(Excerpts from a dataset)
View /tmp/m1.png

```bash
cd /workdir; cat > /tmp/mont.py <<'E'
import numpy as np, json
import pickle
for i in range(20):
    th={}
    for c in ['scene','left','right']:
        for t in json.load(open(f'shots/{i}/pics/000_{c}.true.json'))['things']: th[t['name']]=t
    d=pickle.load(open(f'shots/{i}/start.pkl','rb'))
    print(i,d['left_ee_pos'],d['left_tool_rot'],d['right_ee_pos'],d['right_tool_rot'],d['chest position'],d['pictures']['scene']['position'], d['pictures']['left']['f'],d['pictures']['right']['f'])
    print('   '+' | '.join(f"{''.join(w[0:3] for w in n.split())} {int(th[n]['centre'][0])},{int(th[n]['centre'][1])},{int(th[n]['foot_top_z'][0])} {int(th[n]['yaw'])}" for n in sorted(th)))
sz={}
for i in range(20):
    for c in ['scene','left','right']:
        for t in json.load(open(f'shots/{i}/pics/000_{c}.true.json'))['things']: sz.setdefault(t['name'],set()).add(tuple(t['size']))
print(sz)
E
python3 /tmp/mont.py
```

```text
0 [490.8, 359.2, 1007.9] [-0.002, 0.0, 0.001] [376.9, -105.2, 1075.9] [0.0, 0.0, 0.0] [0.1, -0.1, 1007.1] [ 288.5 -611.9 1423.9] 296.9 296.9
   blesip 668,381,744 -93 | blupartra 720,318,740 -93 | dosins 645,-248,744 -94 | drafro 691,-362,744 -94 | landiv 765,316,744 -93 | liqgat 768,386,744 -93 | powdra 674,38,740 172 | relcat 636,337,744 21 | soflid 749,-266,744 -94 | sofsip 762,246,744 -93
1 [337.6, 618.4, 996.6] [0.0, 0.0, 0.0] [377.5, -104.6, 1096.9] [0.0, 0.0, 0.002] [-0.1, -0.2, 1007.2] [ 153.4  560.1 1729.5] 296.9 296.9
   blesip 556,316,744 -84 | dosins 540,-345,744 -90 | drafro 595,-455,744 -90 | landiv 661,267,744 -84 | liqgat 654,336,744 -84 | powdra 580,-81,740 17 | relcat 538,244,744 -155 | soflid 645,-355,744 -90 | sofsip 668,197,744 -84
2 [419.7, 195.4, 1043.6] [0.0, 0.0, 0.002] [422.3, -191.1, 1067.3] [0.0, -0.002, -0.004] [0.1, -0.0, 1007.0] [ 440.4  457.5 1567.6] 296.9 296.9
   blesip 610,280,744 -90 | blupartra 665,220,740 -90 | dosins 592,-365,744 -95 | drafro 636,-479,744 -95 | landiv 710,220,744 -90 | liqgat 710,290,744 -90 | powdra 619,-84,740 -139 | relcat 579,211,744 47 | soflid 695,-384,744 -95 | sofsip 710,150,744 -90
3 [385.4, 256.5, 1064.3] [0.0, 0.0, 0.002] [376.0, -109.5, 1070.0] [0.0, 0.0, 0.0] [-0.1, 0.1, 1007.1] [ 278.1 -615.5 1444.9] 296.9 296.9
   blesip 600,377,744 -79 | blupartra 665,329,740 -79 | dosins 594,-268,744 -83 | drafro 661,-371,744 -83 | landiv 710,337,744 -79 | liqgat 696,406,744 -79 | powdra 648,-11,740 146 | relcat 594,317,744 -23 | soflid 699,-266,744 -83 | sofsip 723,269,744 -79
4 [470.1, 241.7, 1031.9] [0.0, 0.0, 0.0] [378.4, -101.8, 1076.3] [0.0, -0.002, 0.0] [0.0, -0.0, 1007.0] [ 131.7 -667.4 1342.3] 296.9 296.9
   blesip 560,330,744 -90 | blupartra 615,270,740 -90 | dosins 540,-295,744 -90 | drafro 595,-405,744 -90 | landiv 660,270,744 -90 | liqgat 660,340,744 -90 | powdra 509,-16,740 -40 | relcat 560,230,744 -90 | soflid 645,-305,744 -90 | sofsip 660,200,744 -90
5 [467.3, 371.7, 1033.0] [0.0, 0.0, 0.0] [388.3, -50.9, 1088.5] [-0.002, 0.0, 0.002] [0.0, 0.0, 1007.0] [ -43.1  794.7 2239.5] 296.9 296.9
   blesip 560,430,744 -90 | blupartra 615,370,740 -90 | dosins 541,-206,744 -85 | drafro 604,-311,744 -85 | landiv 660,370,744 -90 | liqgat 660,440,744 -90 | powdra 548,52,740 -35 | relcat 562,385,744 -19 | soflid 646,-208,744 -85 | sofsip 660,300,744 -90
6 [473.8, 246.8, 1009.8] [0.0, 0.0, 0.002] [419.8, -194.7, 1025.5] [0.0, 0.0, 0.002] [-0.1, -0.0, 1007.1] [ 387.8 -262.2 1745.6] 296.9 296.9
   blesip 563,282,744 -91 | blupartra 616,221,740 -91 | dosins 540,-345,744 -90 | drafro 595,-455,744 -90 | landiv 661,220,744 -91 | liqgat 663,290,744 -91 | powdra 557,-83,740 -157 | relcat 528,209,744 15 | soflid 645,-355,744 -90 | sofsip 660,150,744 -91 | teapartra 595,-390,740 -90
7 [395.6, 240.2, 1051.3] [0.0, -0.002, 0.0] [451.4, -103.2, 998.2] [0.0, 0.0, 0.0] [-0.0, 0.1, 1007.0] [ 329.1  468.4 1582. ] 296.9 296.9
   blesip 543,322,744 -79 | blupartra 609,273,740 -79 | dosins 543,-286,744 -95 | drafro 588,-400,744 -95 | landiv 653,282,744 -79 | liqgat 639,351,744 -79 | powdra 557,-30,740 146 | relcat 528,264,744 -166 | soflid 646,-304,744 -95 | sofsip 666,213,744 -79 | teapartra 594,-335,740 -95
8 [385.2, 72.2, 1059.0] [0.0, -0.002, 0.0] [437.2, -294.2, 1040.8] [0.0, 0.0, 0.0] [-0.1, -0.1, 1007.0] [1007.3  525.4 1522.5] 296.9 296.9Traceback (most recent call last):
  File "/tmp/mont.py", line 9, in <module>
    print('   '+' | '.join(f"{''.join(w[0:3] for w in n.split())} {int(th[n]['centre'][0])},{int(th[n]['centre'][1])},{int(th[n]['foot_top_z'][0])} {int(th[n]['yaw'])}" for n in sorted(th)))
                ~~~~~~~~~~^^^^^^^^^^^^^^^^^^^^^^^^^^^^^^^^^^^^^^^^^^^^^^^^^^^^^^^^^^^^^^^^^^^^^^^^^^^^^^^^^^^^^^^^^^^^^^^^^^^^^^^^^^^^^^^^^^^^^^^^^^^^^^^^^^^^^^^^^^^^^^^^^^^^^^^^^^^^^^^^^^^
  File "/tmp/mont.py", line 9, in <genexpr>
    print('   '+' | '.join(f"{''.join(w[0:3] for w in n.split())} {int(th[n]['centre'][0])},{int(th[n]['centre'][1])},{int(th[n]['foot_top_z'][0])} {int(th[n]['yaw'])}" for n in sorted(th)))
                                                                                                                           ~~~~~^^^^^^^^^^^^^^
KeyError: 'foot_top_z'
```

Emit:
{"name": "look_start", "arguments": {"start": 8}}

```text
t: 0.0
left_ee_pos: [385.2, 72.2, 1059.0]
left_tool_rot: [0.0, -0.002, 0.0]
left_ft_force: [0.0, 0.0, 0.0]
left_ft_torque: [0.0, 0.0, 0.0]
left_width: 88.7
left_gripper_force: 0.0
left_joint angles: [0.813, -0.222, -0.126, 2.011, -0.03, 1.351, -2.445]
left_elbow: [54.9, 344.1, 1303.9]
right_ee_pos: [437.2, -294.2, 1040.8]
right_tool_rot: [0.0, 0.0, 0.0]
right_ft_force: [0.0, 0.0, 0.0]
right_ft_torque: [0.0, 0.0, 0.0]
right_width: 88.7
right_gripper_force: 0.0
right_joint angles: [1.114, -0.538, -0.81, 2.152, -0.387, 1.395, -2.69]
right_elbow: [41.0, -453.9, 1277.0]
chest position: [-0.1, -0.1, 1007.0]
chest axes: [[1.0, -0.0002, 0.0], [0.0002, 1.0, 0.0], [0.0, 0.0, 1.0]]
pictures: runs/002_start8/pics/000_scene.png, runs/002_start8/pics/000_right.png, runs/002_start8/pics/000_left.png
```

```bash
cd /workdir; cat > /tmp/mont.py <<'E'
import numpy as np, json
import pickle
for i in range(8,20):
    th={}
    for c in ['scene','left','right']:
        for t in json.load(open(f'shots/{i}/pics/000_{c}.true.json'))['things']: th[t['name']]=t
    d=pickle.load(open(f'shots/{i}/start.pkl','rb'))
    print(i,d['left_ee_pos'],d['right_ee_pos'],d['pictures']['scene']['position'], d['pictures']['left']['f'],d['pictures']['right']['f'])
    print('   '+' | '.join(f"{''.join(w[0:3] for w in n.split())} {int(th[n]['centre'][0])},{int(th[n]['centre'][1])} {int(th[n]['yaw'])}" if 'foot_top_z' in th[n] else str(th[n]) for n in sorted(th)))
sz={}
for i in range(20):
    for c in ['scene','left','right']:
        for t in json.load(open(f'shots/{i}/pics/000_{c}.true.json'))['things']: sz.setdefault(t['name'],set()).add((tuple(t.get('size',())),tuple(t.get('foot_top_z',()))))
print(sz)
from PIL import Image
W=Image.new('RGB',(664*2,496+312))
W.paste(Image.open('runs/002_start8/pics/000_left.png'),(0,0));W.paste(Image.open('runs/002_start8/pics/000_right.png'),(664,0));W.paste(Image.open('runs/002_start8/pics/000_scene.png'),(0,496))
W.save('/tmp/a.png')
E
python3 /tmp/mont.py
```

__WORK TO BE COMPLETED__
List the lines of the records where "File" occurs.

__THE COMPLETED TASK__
  File "/tmp/mont.py", line 9, in <module>
  File "/tmp/mont.py", line 9, in <genexpr>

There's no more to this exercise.